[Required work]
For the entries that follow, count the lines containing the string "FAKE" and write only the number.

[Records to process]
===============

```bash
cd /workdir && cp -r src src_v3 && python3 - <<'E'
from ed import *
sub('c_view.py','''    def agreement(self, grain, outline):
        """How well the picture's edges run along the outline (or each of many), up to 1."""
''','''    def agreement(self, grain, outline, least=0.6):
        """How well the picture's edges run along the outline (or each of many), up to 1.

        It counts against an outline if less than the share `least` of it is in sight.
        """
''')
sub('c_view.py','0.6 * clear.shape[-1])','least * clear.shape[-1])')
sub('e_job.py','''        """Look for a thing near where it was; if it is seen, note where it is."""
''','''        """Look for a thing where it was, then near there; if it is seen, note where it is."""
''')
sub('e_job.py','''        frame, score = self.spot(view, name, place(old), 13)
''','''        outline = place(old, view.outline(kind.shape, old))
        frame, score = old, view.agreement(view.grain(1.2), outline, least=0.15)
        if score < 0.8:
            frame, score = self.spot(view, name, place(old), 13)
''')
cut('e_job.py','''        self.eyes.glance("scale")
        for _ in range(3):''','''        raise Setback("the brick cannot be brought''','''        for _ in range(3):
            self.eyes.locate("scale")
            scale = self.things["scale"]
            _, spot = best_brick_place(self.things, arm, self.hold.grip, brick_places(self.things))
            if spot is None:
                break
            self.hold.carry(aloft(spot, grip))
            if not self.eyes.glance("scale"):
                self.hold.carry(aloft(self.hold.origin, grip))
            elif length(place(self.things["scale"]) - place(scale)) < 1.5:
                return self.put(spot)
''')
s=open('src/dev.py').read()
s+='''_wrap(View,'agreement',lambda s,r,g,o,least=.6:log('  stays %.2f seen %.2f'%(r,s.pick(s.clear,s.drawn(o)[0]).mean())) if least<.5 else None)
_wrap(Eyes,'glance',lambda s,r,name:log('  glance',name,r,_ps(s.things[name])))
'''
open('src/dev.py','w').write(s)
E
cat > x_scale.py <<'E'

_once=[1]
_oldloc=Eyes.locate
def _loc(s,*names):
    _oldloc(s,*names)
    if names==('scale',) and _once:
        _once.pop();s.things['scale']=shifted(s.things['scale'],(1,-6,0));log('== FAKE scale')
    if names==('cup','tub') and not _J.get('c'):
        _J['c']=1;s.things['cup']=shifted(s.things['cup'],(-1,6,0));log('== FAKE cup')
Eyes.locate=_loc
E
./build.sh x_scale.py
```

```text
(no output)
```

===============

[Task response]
2